Reporter: Rani Nossar, Tri Sulistiowati | Editor: Havid Vebri
Selama ini, krokot dikenal sebagai tanaman liar yang tidak dikehendaki serta merugikan. Padahal, faktanya tidak demikian. Tanaman dengan nama ilmiah Portulaca oleracea L ini ternyata berguna dan mempunyai banyak manfaat bagi kesehatan tubuh.
Antara lain, bisa menyembuhkan radang usus buntu, demam, disentri, penyakit kulit, serta gangguan sistem saluran kencing. Lantaran memiliki banyak kegunaan, belakangan krokot mulai memiliki nilai komersial. Ini ditandai dengan tingginya permintaan krokot di pasar.
Kondisi ini turut mendorong budidaya tanaman gulma ini semakin marak. Salah satu pembudidaya krokot adalah Andy Aryanto di Makassar, Sulawesi Selatan. Pria 33 tahun ini membudidayakan krokot sejak 2011 di lahan seluas 5.000 meter persegi (m²).
"Selain krokot, saya juga budidaya tanaman hias lain, pembuatan pot, dan pembuatan air mancur taman," katanya kepada KONTAN.
Ada dua jenis krokot yang dibudidayakan, yaitu krokot merah dan krokot kuning. Menurut Andy, budidaya krokot menguntungkan karena lebih mudah perawatannya. "Tidak ada biaya khusus, seperti pupuk atau obat lainnya. Tinggal siram air saja," jelasnya.
Baik krokot kuning dan merah dihargai Rp 1.500 per pohon dengan ukuran 10 centimeter (cm). Menurut Andy, kedua jenis krokot itu hampir sama. Hanya krokot merah lebih tahan sinar matahari.
Dari krokot saja, Andy bisa mengantongi omzet minimal Rp 3 juta per bulan. Omzet sebanyak itu didapat dari penjualan 2.000 batang krokot.
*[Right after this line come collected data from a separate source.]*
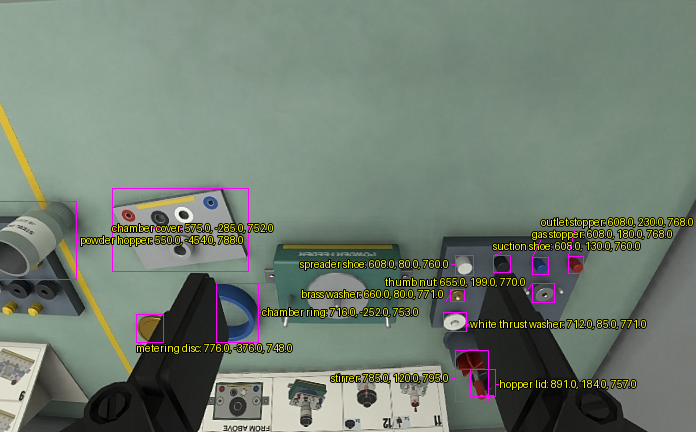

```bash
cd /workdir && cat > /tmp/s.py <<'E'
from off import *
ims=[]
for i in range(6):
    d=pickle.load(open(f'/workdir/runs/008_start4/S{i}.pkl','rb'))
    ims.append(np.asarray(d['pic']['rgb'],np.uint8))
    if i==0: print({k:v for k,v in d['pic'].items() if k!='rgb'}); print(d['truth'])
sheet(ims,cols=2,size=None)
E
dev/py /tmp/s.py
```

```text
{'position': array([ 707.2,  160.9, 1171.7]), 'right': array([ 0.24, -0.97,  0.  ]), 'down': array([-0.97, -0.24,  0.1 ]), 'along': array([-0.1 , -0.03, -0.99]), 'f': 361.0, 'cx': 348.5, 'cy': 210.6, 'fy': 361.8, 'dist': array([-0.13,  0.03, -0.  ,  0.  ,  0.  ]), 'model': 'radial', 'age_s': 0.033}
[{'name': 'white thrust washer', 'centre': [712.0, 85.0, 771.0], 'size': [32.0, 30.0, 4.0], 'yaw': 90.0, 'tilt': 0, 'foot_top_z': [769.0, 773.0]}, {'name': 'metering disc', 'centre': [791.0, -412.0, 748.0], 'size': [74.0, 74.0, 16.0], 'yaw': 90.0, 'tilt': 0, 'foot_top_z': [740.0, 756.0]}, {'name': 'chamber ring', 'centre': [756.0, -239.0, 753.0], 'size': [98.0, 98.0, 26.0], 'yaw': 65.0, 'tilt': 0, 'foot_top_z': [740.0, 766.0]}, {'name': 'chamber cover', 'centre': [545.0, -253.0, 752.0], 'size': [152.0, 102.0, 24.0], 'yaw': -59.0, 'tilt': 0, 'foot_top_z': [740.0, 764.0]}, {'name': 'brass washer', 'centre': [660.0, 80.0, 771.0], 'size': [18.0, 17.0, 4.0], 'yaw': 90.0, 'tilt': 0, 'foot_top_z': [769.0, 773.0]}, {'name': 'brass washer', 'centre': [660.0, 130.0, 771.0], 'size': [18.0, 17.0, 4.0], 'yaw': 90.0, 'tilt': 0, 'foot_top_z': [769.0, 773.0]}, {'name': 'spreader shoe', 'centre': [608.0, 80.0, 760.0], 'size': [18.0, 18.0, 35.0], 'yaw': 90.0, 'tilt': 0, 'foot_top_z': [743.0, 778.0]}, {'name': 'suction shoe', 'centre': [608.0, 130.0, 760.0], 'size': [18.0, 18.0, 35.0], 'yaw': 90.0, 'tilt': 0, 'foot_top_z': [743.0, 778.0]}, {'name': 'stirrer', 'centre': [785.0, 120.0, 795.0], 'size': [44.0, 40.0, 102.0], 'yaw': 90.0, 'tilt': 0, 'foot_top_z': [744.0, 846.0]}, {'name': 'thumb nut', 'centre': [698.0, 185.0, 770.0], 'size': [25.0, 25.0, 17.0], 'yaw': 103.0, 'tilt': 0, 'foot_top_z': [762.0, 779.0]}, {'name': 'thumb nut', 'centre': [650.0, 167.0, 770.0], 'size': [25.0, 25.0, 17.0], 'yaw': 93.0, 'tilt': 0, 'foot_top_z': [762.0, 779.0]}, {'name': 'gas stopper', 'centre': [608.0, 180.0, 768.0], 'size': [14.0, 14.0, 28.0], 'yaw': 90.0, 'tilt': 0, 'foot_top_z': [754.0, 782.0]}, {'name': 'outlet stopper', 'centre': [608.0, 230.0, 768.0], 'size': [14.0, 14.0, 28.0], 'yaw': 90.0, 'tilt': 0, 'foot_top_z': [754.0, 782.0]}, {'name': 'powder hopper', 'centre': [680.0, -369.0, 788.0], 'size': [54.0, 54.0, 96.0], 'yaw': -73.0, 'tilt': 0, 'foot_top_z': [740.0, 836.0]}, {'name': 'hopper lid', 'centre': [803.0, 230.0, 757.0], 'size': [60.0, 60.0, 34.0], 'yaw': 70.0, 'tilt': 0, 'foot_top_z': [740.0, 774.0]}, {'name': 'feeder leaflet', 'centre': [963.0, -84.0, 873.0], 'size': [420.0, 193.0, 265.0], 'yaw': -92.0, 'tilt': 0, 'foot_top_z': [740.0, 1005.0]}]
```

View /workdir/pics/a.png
Menurut Andy, karena perawatannya mudah, laba budidaya tanaman ini juga lumayan besar. "Laba bisa mencapai sebesar 30% sampai 40% dari omzet," katanya.
Selain Makassar, konsumennya juga datang dari daerah lain, seperti Maluku dan Papua. Kebanyakan dari mereka adalah pedagang tanaman hias yang akan menjual lagi krokot tersebut di daerahnya. "Tapi, banyak juga konsumen rumah tangga buat ditanam di pekarangan rumah," ucapnya.
Pembudidaya lainnya adalah Ana Isti Rahayu di Magetan, Jawa Timur. Ia mengaku, sudah membudidayakan krokot sejak lima tahun lalu, mamun, baru dikomersialkan setahun terakhir. “Awalnya hanya hobi dan sekarang bisa jadi pekerjaan sampingan,” katanya.
Ana mengembangkan krokot di lahan samping rumahnya. Lantaran lahannya sempit dan masih coba–coba, ia hanya melayani pemesanan krokot dalam jumlah kecil. “Biasanya hanya satu sampai dua polibag sekali kirim,” jelasnya. Tanaman krokotnya dibanderol seharga Rp 15.000 per polibag.